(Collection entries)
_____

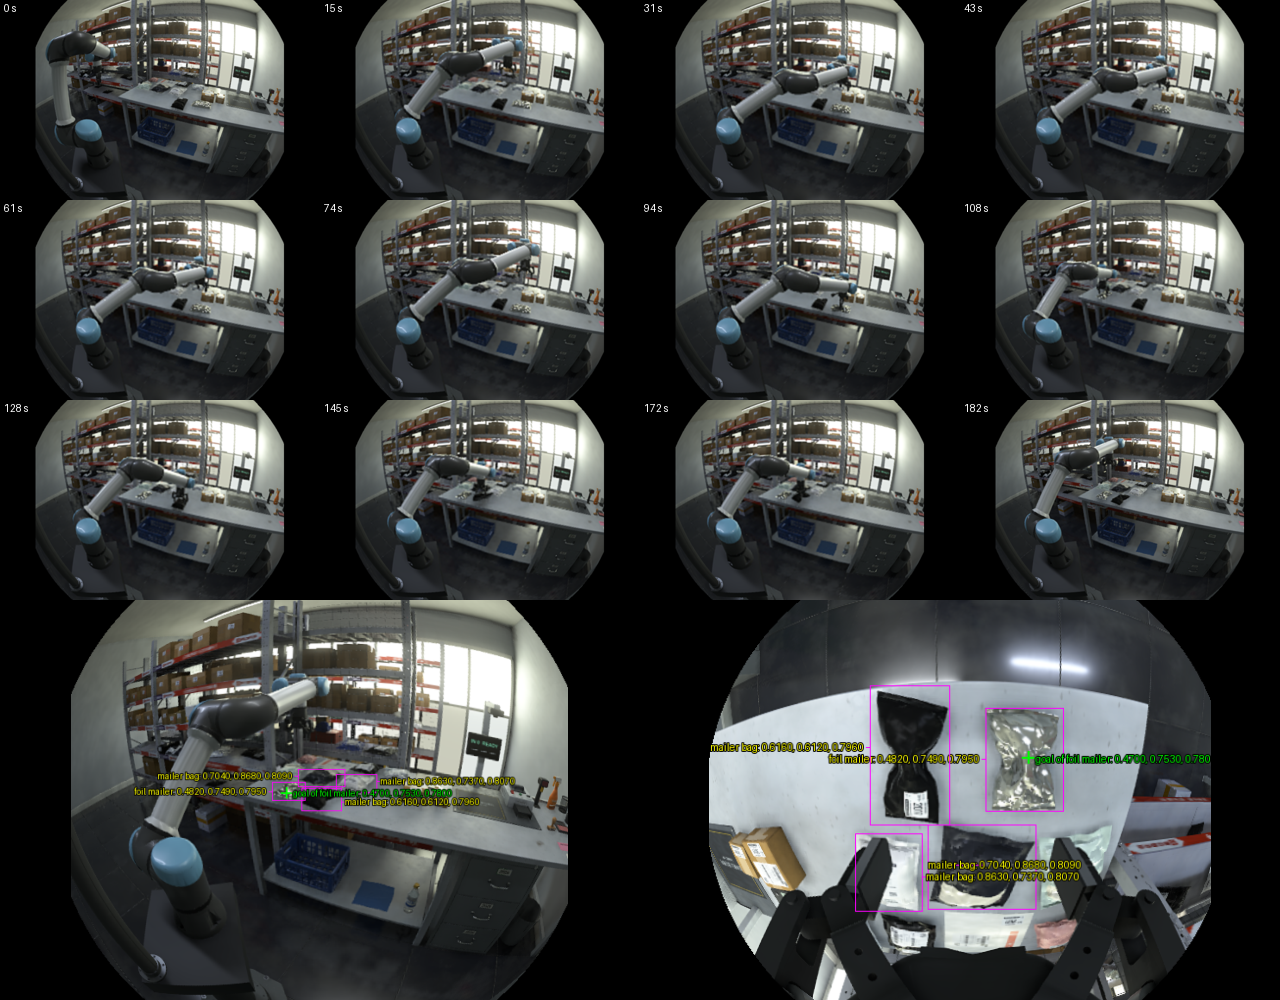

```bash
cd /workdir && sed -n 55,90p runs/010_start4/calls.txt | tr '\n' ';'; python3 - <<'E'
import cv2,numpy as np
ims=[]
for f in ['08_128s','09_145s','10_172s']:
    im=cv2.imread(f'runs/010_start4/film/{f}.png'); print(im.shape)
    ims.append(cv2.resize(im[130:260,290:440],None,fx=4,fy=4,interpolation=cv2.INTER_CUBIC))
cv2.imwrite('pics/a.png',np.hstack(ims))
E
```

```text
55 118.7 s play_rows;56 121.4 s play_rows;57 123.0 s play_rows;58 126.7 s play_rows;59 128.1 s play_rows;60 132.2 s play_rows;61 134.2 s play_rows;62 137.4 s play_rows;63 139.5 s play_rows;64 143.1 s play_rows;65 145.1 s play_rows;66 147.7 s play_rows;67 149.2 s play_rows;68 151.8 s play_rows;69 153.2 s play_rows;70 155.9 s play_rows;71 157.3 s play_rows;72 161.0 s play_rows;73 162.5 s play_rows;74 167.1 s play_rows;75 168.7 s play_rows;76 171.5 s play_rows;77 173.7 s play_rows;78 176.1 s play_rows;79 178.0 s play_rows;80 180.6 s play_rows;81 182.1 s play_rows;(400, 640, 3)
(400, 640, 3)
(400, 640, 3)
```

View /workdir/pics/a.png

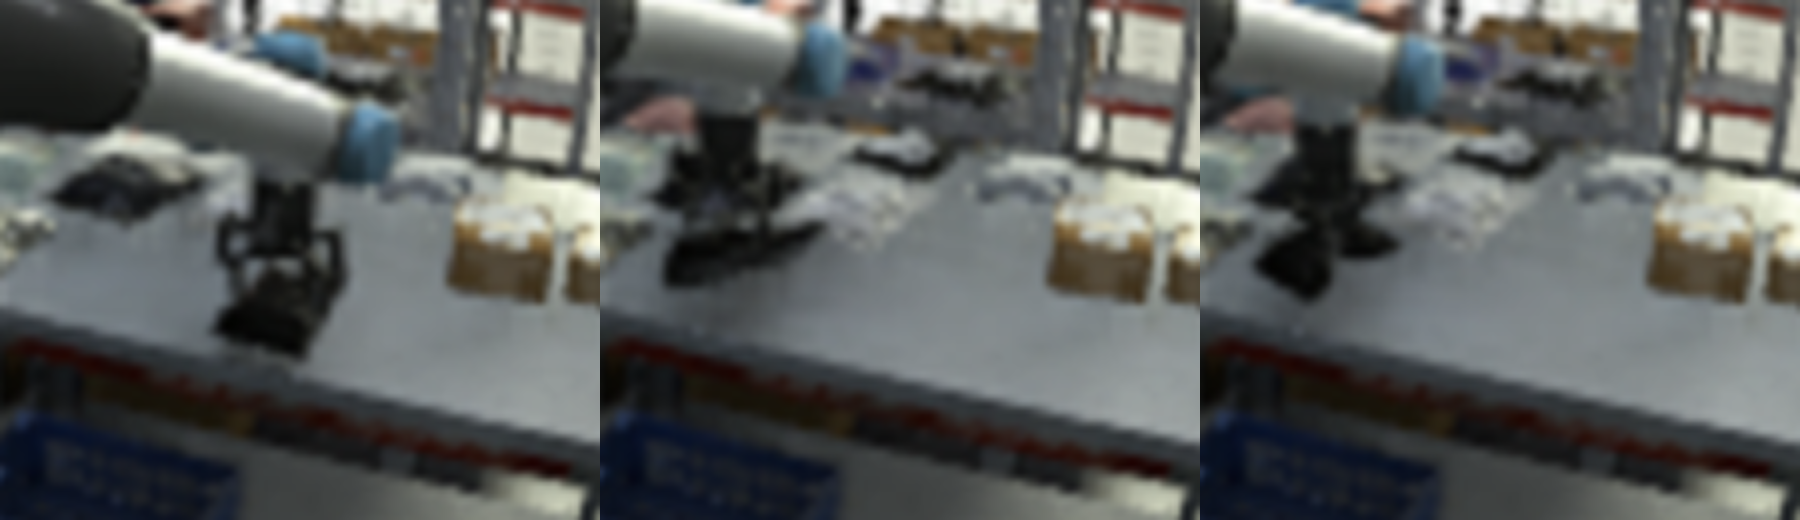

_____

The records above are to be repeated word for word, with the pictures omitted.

```bash
cd /workdir && sed -n 55,90p runs/010_start4/calls.txt | tr '\n' ';'; python3 - <<'E'
import cv2,numpy as np
ims=[]
for f in ['08_128s','09_145s','10_172s']:
    im=cv2.imread(f'runs/010_start4/film/{f}.png'); print(im.shape)
    ims.append(cv2.resize(im[130:260,290:440],None,fx=4,fy=4,interpolation=cv2.INTER_CUBIC))
cv2.imwrite('pics/a.png',np.hstack(ims))
E
```

```text
55 118.7 s play_rows;56 121.4 s play_rows;57 123.0 s play_rows;58 126.7 s play_rows;59 128.1 s play_rows;60 132.2 s play_rows;61 134.2 s play_rows;62 137.4 s play_rows;63 139.5 s play_rows;64 143.1 s play_rows;65 145.1 s play_rows;66 147.7 s play_rows;67 149.2 s play_rows;68 151.8 s play_rows;69 153.2 s play_rows;70 155.9 s play_rows;71 157.3 s play_rows;72 161.0 s play_rows;73 162.5 s play_rows;74 167.1 s play_rows;75 168.7 s play_rows;76 171.5 s play_rows;77 173.7 s play_rows;78 176.1 s play_rows;79 178.0 s play_rows;80 180.6 s play_rows;81 182.1 s play_rows;(400, 640, 3)
(400, 640, 3)
(400, 640, 3)
```

View /workdir/pics/a.png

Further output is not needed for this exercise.